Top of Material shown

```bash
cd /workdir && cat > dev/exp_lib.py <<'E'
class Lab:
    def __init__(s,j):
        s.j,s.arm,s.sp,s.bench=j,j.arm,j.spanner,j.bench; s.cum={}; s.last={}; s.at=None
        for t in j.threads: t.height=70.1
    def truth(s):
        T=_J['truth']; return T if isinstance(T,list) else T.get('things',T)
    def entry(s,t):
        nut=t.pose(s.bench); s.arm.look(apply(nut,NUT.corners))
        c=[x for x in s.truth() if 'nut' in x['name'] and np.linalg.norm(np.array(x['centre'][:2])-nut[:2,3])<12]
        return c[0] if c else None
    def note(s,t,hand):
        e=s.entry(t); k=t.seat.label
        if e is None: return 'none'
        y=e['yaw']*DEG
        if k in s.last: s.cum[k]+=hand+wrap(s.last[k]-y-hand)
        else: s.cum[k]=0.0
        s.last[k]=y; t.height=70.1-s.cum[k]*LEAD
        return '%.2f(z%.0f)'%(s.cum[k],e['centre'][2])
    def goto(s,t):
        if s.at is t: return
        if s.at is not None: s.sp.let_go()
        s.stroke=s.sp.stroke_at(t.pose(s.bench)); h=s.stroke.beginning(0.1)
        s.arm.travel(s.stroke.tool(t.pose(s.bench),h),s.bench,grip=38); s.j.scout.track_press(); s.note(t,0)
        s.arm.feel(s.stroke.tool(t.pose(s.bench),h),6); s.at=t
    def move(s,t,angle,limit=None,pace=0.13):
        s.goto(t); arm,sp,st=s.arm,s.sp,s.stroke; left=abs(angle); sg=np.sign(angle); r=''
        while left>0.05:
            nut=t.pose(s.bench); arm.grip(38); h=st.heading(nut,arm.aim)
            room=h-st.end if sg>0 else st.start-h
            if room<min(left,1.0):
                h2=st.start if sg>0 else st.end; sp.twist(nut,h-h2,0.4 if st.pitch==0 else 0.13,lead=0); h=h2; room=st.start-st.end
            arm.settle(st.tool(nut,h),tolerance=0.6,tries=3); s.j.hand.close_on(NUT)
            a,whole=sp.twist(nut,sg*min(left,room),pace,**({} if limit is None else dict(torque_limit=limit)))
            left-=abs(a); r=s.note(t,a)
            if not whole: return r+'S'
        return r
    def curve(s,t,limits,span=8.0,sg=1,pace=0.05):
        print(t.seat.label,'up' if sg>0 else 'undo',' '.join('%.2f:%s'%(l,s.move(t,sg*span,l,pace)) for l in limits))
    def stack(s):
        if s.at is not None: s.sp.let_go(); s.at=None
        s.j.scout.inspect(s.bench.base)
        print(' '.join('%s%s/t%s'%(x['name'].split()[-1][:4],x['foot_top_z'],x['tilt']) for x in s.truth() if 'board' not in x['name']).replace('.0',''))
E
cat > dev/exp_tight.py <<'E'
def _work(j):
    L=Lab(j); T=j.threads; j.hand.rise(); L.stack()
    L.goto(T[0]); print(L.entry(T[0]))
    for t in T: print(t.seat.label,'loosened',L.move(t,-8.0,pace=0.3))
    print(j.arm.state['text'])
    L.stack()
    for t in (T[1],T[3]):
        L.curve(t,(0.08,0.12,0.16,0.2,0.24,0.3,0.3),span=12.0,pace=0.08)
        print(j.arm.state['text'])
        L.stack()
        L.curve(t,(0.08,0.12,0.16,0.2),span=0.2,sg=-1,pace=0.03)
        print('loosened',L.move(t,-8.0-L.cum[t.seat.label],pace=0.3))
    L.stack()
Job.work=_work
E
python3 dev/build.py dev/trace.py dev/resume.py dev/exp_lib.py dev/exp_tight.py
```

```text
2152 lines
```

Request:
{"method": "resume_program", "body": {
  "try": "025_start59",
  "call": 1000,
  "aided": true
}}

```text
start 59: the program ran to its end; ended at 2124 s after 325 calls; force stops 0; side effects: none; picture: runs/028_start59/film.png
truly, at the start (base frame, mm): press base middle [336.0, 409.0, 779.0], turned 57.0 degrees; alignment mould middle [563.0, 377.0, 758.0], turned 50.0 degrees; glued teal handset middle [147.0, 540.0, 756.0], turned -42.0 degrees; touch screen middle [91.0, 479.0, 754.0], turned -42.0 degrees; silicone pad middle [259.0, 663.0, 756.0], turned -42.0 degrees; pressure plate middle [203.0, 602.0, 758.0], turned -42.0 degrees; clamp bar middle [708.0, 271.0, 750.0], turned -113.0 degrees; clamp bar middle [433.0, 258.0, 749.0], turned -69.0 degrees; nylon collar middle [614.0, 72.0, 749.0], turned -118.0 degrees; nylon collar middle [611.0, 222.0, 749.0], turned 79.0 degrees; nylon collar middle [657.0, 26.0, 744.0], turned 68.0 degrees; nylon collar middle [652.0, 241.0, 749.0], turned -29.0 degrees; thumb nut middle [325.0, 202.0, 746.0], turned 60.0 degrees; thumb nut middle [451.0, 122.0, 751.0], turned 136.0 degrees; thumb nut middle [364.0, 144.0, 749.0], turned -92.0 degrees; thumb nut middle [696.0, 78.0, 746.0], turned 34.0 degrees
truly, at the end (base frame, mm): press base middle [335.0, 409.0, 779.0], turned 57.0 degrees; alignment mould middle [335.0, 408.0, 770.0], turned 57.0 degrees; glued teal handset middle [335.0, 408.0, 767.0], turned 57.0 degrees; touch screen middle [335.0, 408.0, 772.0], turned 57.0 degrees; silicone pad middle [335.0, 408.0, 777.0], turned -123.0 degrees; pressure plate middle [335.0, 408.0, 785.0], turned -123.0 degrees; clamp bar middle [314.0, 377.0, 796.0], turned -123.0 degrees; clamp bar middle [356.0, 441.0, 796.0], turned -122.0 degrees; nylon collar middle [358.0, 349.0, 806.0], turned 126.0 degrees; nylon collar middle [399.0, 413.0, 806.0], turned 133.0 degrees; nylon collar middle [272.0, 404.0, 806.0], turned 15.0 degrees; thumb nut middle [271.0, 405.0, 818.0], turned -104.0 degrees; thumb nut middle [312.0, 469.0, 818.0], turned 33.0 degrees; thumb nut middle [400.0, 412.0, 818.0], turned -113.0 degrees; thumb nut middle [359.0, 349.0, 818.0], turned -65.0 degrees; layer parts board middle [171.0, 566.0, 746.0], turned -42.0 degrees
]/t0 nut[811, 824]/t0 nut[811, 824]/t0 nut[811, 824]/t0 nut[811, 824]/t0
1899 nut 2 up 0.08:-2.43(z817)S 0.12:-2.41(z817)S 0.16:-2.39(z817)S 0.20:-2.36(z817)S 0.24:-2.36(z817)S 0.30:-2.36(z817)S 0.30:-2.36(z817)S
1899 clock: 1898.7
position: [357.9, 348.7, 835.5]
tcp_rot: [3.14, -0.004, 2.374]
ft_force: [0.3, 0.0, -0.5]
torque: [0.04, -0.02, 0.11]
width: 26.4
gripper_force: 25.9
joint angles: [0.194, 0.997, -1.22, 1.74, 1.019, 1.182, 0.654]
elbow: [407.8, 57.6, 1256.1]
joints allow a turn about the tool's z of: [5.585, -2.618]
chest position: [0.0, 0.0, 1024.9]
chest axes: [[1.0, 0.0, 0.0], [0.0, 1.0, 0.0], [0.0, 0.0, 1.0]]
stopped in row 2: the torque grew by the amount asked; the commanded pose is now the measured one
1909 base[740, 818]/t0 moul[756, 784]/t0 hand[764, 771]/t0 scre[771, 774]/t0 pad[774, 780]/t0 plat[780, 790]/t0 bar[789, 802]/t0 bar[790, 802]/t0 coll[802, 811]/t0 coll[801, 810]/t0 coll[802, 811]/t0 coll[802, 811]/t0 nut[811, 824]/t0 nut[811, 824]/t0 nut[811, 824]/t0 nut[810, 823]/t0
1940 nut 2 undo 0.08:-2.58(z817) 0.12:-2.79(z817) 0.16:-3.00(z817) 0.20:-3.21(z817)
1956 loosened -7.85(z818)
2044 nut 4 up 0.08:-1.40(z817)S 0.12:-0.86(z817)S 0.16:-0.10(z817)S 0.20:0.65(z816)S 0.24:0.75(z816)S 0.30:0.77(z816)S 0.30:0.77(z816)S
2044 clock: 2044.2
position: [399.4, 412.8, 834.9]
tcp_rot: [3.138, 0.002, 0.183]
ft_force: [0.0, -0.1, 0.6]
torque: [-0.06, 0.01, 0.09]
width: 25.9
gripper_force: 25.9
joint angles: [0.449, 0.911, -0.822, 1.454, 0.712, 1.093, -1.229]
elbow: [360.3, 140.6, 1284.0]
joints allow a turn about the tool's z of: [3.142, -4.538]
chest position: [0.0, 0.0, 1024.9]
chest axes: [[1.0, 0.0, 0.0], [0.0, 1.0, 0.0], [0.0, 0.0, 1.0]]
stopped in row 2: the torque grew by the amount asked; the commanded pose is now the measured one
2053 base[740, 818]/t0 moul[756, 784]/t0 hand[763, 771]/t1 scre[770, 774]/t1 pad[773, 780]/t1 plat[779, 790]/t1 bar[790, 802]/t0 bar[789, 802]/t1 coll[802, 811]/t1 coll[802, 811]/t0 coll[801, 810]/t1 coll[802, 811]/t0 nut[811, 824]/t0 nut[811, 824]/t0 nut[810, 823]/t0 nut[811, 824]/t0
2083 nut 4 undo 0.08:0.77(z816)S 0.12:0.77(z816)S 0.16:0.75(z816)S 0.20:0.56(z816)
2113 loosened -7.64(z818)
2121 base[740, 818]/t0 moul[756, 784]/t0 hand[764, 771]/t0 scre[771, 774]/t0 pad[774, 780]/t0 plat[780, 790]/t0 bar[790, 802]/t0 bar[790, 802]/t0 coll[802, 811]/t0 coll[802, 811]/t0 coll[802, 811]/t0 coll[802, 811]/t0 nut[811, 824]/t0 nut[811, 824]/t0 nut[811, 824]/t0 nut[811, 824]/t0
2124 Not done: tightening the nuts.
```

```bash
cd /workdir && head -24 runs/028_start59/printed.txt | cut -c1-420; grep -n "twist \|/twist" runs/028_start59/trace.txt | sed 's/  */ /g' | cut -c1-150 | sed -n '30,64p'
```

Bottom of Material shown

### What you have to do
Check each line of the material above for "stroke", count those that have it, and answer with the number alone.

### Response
4